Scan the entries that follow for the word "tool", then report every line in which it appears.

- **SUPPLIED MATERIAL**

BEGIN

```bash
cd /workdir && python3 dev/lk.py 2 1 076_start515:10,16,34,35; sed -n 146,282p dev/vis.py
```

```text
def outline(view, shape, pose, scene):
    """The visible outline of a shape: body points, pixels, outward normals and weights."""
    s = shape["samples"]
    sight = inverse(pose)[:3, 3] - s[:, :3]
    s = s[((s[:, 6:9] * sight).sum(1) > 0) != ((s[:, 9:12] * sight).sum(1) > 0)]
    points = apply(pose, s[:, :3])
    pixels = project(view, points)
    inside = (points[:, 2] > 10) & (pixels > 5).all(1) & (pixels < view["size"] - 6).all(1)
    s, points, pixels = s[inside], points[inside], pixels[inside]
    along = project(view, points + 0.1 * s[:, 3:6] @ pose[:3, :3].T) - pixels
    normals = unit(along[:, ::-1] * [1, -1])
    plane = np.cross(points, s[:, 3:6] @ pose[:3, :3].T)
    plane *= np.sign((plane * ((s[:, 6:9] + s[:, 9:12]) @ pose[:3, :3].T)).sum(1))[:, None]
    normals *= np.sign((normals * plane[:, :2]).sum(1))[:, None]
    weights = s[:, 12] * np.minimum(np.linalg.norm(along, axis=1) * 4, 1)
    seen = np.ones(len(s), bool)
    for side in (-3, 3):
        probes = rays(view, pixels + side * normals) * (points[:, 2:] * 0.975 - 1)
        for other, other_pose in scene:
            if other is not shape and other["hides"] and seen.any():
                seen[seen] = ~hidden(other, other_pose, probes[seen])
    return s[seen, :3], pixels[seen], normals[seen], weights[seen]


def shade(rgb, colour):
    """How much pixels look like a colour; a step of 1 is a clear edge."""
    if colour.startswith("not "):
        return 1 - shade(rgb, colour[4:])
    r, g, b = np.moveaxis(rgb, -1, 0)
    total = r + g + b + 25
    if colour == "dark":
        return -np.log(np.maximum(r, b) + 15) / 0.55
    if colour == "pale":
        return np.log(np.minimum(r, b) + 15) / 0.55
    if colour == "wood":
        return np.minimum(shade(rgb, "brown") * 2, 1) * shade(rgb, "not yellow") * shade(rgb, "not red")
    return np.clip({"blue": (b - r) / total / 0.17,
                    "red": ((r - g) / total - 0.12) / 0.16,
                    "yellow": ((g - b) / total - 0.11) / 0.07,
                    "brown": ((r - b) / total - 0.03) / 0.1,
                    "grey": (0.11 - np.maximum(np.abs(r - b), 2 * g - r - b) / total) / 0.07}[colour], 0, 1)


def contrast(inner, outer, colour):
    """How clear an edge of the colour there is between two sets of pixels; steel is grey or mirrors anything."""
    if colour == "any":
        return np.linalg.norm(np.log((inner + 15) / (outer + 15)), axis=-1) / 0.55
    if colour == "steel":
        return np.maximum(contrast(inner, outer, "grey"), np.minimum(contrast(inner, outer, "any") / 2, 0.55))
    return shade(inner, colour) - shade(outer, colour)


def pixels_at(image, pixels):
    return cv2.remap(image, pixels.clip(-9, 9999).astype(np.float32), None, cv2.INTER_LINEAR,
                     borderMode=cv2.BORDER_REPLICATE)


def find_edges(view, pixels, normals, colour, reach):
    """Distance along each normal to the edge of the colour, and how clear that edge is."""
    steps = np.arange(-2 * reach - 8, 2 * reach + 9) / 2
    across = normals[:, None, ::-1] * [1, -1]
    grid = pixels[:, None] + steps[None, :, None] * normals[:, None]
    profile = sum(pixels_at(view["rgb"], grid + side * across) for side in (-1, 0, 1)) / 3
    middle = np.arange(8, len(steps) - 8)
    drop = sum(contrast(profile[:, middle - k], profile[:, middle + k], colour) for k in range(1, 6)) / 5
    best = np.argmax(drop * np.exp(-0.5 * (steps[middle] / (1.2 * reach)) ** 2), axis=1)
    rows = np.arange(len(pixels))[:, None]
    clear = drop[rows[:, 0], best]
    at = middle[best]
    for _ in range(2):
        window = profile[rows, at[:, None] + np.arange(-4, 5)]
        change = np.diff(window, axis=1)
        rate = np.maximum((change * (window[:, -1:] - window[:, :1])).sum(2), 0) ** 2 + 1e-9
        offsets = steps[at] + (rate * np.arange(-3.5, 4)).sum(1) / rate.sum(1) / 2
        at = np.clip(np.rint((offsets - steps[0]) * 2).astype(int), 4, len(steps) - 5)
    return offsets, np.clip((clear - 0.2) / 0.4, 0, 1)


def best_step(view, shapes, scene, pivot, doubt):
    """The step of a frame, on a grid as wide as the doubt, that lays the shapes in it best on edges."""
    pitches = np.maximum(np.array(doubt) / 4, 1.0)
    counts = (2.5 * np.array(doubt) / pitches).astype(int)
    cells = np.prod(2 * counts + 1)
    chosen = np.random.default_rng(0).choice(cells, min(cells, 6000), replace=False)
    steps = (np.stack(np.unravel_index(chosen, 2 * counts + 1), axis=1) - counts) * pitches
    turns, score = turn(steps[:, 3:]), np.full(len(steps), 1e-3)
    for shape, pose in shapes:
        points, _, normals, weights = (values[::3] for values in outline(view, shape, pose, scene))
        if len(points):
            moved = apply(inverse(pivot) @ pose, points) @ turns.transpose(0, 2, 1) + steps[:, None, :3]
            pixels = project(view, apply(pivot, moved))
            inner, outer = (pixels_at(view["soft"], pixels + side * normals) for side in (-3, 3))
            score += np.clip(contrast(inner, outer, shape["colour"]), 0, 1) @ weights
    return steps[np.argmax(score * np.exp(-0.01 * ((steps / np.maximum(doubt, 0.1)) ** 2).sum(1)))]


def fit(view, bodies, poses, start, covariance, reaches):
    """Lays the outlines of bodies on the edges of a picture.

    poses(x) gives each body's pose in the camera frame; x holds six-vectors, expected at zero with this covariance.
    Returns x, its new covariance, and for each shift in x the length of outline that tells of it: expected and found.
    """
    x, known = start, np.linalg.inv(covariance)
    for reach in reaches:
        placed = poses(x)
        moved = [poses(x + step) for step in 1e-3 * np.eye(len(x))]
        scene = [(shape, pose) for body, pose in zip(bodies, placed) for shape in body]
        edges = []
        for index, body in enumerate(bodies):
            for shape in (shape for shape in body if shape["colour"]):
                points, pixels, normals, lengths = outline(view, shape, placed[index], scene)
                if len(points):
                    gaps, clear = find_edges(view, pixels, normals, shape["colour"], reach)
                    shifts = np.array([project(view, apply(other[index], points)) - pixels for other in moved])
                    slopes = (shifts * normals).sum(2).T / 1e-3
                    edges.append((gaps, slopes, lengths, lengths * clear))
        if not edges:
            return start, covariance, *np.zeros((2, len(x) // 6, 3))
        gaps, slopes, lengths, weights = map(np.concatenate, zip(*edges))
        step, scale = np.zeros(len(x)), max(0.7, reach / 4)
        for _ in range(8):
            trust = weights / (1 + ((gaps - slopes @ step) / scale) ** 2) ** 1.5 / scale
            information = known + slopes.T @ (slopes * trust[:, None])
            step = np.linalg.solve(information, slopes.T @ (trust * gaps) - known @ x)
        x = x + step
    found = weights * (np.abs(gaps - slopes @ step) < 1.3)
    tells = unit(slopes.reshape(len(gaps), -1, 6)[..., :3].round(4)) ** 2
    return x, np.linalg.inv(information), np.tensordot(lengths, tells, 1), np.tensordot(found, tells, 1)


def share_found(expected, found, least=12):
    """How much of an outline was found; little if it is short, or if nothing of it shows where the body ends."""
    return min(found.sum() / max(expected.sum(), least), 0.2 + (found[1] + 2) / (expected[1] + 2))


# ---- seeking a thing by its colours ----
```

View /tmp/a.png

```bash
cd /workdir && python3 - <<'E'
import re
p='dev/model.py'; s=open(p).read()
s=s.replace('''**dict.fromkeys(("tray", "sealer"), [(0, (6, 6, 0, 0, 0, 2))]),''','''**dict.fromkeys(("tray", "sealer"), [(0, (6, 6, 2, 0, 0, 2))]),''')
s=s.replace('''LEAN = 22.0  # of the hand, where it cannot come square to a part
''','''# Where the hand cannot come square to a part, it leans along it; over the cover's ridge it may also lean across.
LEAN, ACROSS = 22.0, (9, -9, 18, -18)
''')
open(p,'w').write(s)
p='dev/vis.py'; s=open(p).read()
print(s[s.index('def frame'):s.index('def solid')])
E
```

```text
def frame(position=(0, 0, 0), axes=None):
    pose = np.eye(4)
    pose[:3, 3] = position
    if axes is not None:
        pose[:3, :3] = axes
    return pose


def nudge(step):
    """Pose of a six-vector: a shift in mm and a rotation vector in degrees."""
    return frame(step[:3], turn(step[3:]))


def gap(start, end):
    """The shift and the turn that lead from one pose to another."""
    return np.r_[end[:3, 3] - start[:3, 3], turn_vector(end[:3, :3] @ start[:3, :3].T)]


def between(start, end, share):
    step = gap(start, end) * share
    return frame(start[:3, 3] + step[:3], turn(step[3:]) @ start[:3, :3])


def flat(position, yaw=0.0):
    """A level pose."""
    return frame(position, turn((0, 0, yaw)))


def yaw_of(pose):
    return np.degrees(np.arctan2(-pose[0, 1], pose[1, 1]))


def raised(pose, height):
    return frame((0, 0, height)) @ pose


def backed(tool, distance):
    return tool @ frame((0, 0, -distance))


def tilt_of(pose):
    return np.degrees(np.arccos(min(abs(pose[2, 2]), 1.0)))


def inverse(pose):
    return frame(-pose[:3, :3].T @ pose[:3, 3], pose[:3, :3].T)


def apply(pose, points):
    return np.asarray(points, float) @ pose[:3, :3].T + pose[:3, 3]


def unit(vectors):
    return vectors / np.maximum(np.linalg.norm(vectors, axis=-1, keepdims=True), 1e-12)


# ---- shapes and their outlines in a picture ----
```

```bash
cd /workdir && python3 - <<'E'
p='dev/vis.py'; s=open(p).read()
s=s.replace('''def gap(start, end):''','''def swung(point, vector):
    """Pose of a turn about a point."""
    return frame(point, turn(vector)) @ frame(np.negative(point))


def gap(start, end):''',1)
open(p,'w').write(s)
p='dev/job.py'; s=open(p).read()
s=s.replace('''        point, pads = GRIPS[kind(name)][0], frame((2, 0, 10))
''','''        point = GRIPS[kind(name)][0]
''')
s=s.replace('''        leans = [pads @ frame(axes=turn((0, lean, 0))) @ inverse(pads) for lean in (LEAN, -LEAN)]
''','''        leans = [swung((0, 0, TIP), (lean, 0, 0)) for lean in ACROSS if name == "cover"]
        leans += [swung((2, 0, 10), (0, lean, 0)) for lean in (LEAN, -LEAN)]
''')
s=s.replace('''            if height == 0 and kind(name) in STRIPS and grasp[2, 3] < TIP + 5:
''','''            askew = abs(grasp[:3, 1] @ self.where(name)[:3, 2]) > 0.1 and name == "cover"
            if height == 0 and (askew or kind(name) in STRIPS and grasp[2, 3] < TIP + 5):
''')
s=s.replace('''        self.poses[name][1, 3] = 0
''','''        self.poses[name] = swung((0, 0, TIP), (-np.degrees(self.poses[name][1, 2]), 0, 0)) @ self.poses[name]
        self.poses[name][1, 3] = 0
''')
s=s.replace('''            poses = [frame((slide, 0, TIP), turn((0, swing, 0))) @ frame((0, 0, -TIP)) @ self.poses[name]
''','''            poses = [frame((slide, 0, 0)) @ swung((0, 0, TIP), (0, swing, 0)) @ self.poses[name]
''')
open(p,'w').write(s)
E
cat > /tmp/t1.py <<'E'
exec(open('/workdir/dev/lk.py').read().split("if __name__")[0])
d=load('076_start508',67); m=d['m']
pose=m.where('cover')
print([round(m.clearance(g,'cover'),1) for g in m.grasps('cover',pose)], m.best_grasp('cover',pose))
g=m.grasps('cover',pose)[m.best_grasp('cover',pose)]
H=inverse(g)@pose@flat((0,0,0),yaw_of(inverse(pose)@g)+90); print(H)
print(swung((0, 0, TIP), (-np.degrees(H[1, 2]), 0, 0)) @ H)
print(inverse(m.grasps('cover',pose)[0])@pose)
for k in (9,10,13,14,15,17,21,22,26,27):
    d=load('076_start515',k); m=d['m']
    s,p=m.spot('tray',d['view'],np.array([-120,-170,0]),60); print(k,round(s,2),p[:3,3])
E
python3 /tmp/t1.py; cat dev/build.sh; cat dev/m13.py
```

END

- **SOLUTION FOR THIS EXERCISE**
def backed(tool, distance):
    return tool @ frame((0, 0, -distance))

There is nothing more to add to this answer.